I was laying (or is it lying??) in bed reading a book when Kyle kindly asked,
"Would you like some Oreos and milk, sweetie?"
Um, is there any better way to my heart than that?
I grinned and without hesitation heartily accepted the offer.
Kyle came back with a plate full of cookies and some milk. Ah, what could be better than this, I thought. Reading, relaxing, and Oreos! I grabbed a cookie and dunked it in the milk, allowing it to get sufficiently soggy before I took a bite---
"OOOh gross!" I screamed.
This is sick! This is NOT an Oreo!"
I looked down at the plate full of cookies. All of them had the "OREO" imprint on them. I was confused. Whatever it was that made its way into my mouth was not an Oreo cookie. Kyle shrieked with laughter. He grabbed the cookie out of my hand and examined it.

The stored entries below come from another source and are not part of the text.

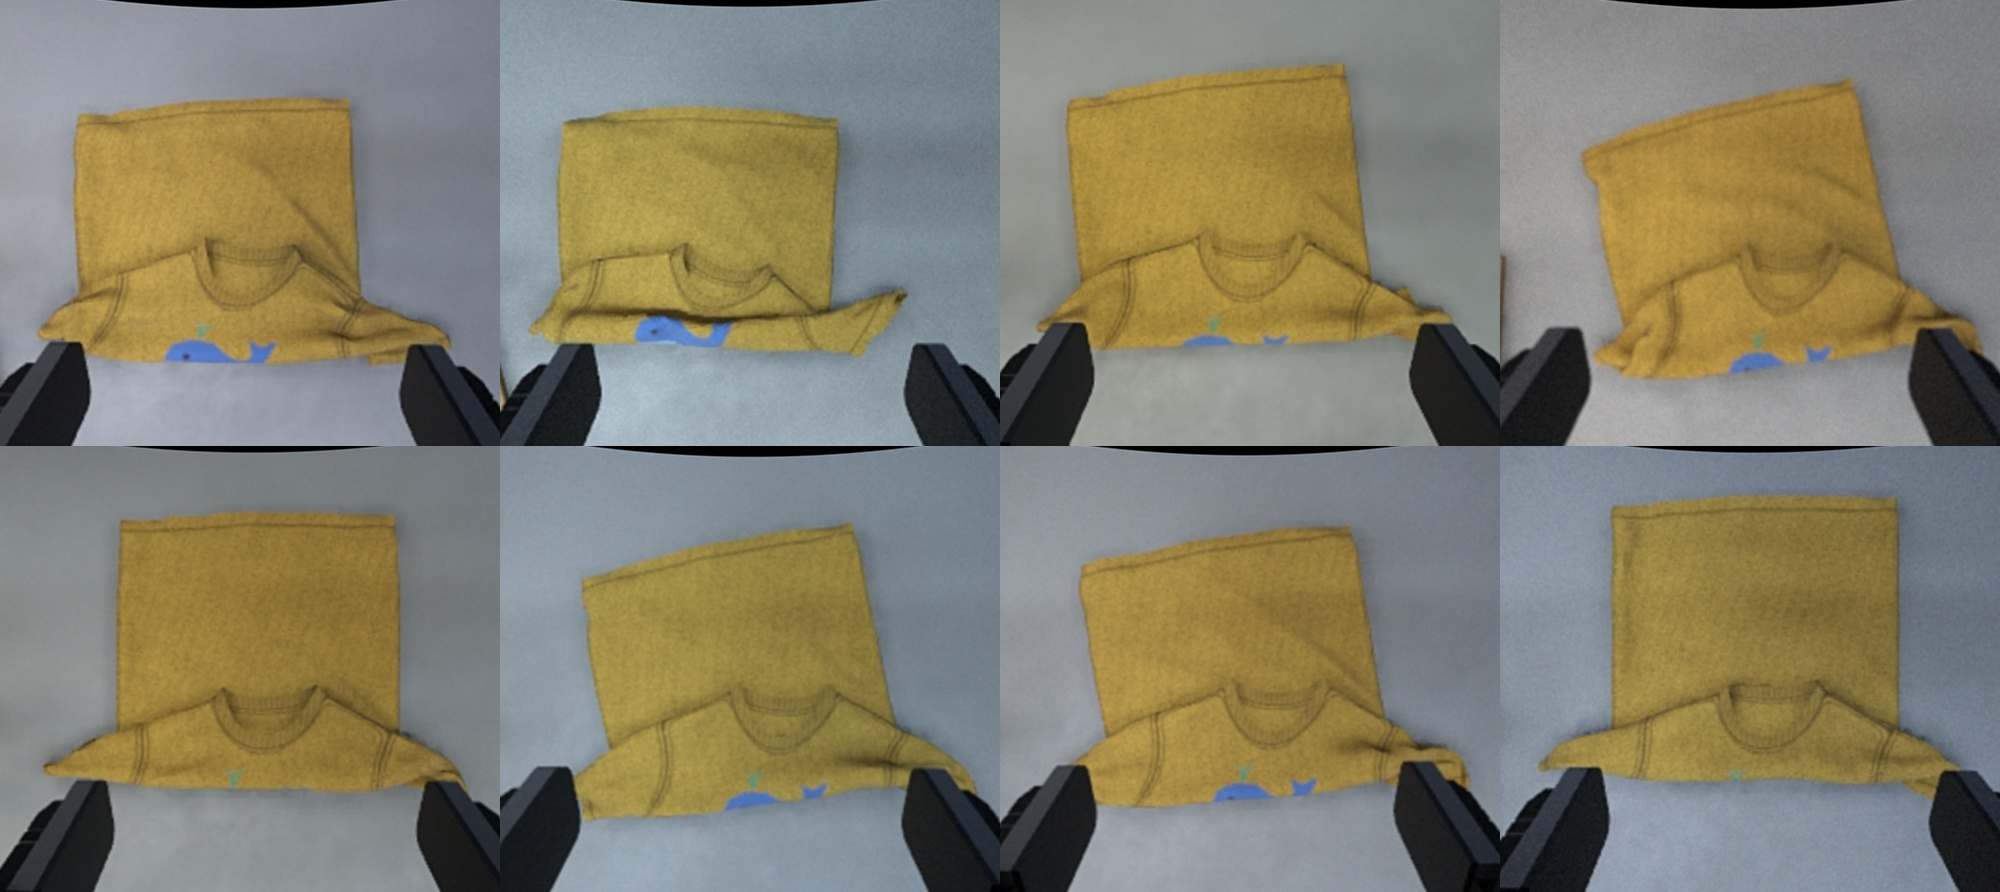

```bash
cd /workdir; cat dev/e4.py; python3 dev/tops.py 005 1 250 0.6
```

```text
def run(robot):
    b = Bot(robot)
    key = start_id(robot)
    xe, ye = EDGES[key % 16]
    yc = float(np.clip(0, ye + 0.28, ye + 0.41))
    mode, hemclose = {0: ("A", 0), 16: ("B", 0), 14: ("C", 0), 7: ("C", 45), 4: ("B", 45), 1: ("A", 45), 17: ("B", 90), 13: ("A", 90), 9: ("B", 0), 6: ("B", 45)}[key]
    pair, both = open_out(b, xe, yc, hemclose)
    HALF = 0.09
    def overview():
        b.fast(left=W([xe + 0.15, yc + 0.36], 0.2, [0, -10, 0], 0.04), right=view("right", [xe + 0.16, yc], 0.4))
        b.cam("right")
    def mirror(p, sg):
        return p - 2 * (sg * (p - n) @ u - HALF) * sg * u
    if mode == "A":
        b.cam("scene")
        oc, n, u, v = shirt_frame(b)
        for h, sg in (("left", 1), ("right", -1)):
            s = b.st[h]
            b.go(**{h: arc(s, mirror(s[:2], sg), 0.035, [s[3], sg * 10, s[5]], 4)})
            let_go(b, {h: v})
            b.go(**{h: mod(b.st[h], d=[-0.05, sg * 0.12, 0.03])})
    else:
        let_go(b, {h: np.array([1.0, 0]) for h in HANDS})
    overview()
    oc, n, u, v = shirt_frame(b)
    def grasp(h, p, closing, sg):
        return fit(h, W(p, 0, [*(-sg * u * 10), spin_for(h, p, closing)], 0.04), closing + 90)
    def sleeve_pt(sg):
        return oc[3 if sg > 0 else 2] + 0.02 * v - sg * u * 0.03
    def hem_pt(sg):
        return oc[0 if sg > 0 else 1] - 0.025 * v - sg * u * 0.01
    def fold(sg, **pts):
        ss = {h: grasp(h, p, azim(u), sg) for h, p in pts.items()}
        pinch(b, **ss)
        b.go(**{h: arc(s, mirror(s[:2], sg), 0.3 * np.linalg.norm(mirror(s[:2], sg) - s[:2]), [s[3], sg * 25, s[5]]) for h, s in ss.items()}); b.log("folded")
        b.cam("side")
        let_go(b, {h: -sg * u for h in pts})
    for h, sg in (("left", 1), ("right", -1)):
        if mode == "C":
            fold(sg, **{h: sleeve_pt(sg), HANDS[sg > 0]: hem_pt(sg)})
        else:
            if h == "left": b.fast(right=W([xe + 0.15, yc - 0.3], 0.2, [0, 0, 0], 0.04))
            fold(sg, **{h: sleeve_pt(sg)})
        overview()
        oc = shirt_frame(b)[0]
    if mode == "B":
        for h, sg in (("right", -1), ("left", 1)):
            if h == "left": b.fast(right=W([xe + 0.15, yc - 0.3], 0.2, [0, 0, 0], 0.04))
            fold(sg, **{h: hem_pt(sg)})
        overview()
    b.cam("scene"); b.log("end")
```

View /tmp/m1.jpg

Then he said,
"I don't believe you!"
Turns out Mr. Prankster tried to pull a fast one on me. He put a Poser Oreo cookie on the plate with the True Oreos and it just so happened the first one I ate was the Poser. I have warned friends that Target's attempt at an Oreo cookie is disgusting. How do I know this? Well, there is an advertisement in Target with an up-close picture of their Oreo wannabes with the phrase "Tastes the same, only much cheaper" --or something like that. So, several weeks ago when my beloved Oreos were priced above the 2.52 limit, I decided to give the wannabes a try. BIG mistake. I kept them in the pantry for Cade because to him a cookie is a cookie. (He calls Oreos "black cookies.") His taste buds haven't matured yet, you know. I guess Kyle decided to put my tastebuds to the test to determine if I really could taste the difference.
I'm proud to say that yes, I reeeeallly know my Oreo cookies.
Also-- FYI-- Only one row of cookies was eaten while Kyle was out of town. That's like a record for me!! He's gone again so we'll see what kind of dent I make in the next batch...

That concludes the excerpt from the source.